The black sheep of the Central Asia, Afghanistan is often left off the map when the region is talked about in a travel context. The country is more poignantly known for its ongoing war and militant Islamism dominated by the Taliban, however, there is more to this off-the-beaten track country than what makes it into the news. Afghanistan is not really known as being a hot travel destination, for obvious reasons, but to say it’s not a beautiful country is simply untrue. Prior to the conflict, Afghanistan was once a main destinationon the hippy trail, attracting travellers on their way down to India, and before that, a core hub on the Silk Road. The country has plenty to offer the adventurous traveller, with incredible mosques and mountainous landscapes.

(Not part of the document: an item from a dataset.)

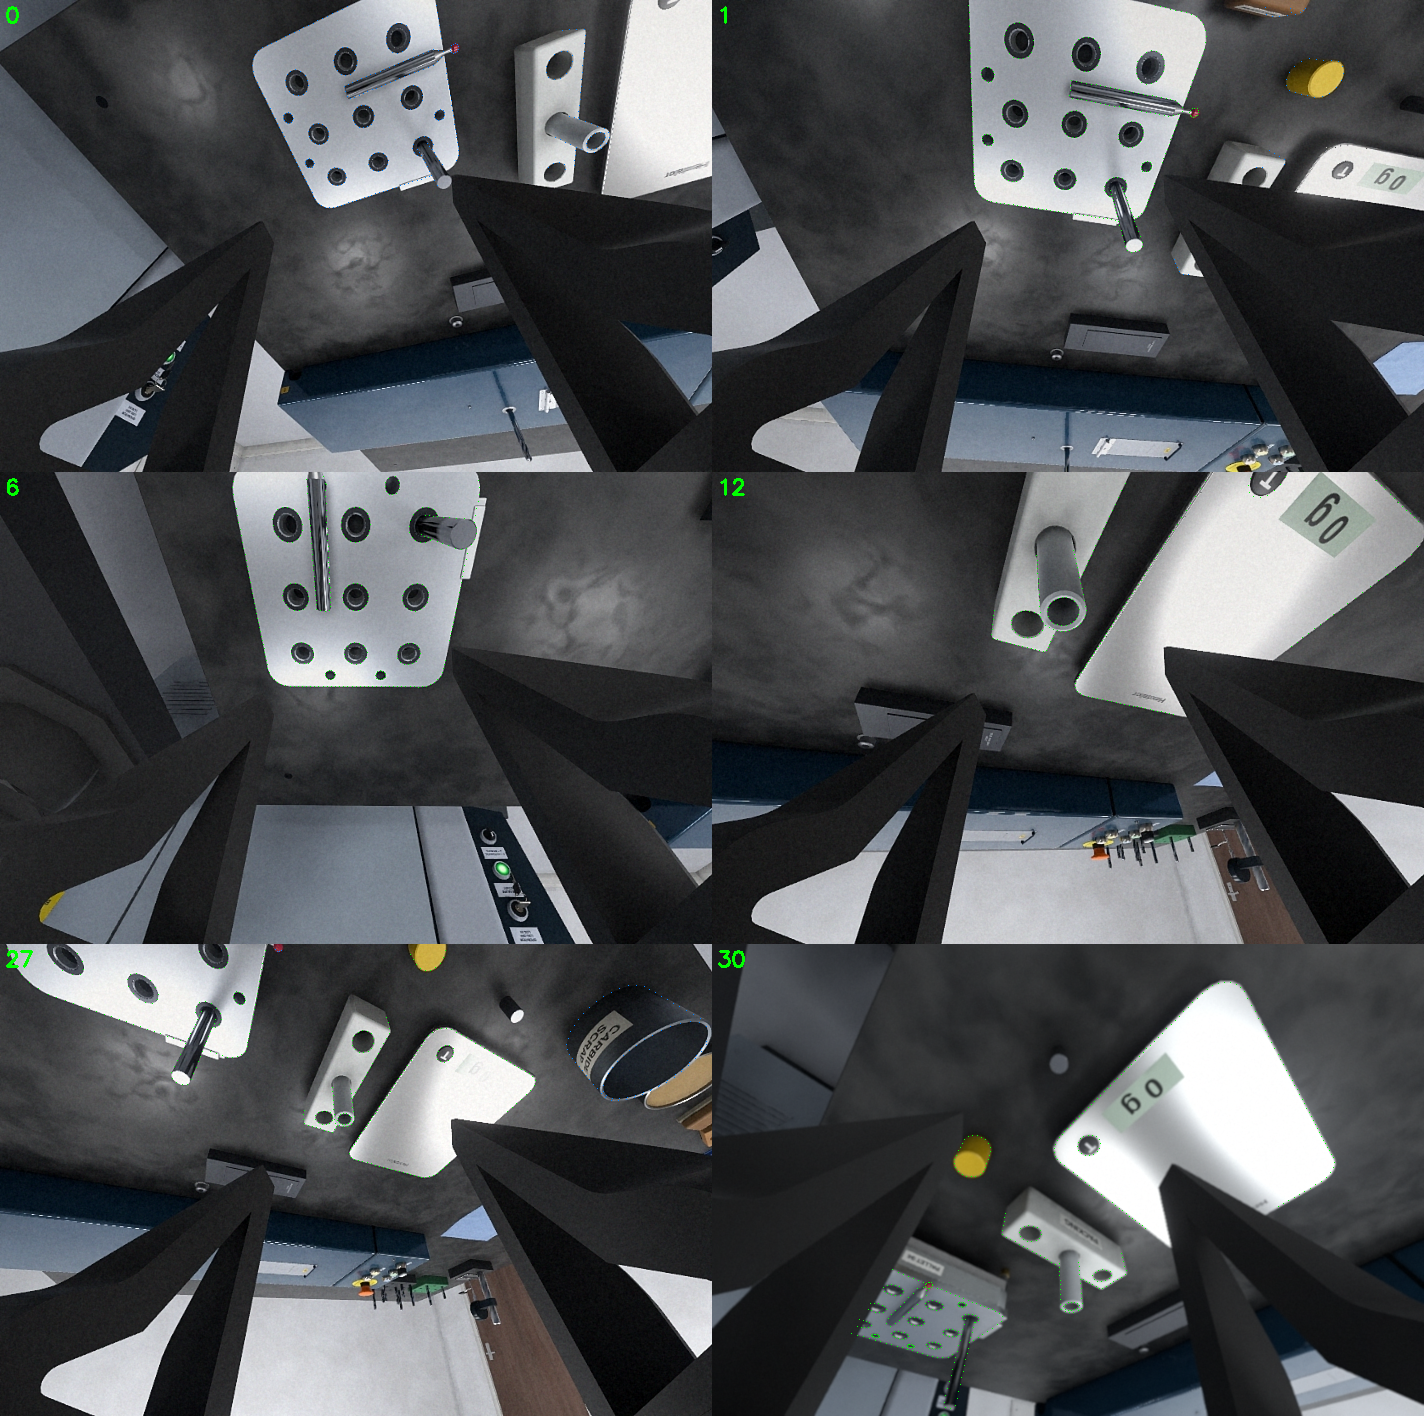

We’re not outright saying you should pack your bags and head off Afghanistan – this is not exactly the safest country to visit – although we have sometimes cross the border to visit the Ishkashim market on the border with Tajikistan, but if the situation were to improve, this is what you might see in Afghanistan!
The Buddha Niches of Bamiyan Valley, Bamiyan
Bamiyan Valley was once home to one of the most spectacular sites in the country – the Giant Buddhas. These giant rock carved statues were the world’s tallest Buddhas ever made, but sadly the Taliban destroyed them at the height of their rule. While the Buddas mostly lie in pieces in a shed next to the director’s office, or sold off on the black market in Pakistan by the Taliban, the niches left behind are still one of Afghanistan’s most spectacular sites. The niches tower up at 55m and 38m, and are surrounded by a rock-carved network of monastic cells and grottos connected by passages carved inside the dramatic cliff side, which can be visited today.
Herat’s Mosque and Citadel, Herat
Herat is Afghanistan’s third largest city, and also the gateway to Iran and Turkmenistan. Over the centuries, it was a key trading hub on the Silk Road, which means this city has its fair share of impressive sites.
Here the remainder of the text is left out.